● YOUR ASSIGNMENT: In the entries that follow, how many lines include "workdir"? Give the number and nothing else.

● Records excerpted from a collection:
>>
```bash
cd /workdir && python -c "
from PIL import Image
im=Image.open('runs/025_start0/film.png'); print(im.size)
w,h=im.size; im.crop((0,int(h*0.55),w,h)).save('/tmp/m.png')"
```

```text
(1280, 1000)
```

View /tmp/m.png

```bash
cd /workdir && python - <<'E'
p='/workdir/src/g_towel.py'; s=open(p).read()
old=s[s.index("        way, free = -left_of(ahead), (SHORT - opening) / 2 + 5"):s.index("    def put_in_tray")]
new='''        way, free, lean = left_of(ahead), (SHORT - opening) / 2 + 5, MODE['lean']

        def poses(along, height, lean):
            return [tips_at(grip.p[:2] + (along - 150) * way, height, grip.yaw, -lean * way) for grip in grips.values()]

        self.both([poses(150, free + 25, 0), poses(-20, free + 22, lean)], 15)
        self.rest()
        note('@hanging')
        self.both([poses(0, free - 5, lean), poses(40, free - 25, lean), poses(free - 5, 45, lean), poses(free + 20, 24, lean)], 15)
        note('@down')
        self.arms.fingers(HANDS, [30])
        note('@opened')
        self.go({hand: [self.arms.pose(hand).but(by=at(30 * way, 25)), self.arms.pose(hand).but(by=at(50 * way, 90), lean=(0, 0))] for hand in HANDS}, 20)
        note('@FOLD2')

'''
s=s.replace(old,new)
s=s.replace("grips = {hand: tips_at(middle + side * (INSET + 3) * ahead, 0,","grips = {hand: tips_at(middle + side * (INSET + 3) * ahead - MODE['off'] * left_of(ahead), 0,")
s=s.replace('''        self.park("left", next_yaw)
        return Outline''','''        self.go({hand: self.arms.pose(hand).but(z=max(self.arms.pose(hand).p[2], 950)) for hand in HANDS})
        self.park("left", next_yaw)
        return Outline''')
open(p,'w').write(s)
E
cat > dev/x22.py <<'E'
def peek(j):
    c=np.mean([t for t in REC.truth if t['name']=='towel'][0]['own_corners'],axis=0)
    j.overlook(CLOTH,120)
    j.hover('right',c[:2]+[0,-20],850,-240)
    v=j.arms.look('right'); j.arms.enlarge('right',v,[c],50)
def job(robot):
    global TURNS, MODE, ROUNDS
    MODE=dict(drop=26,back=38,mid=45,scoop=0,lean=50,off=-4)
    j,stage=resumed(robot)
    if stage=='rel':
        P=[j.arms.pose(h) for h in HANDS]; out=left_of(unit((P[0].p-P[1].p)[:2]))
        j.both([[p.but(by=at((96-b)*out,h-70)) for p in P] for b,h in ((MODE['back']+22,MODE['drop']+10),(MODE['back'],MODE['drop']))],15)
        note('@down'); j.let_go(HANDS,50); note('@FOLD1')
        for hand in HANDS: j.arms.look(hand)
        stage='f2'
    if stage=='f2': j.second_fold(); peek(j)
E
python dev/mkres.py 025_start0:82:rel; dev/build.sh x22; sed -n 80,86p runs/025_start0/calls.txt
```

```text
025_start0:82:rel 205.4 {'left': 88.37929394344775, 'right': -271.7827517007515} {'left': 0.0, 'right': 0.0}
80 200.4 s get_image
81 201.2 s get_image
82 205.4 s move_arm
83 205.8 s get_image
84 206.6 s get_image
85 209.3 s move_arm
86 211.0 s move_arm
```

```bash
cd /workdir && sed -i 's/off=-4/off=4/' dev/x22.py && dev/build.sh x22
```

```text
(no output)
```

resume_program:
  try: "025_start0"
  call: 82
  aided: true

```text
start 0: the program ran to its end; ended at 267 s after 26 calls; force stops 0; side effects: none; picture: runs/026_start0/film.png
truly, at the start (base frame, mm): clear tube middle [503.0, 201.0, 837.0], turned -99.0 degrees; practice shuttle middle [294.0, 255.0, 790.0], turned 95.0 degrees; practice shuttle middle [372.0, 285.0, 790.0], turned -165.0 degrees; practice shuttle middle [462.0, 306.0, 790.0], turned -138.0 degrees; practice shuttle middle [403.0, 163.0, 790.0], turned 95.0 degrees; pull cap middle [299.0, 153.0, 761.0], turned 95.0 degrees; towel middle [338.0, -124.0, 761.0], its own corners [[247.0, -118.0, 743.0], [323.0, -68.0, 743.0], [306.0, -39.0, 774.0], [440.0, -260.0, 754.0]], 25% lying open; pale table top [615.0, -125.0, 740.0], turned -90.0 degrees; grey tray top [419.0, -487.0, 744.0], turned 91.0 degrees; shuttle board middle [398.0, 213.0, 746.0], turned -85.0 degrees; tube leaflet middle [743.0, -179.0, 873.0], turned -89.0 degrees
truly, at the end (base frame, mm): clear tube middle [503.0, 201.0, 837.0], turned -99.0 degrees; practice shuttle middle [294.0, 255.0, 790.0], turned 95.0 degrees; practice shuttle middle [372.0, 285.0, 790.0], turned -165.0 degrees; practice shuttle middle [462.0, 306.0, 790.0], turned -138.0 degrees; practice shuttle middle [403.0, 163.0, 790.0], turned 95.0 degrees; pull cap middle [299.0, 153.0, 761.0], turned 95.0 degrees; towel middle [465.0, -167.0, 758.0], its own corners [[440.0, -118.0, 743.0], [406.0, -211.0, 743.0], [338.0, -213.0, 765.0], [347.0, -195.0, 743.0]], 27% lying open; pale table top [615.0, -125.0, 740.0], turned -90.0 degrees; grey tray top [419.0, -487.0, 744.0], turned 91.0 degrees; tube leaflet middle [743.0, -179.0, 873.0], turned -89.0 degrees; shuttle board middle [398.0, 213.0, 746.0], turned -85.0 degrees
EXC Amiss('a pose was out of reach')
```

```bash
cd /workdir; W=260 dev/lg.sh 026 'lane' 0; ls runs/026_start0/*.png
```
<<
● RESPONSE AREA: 5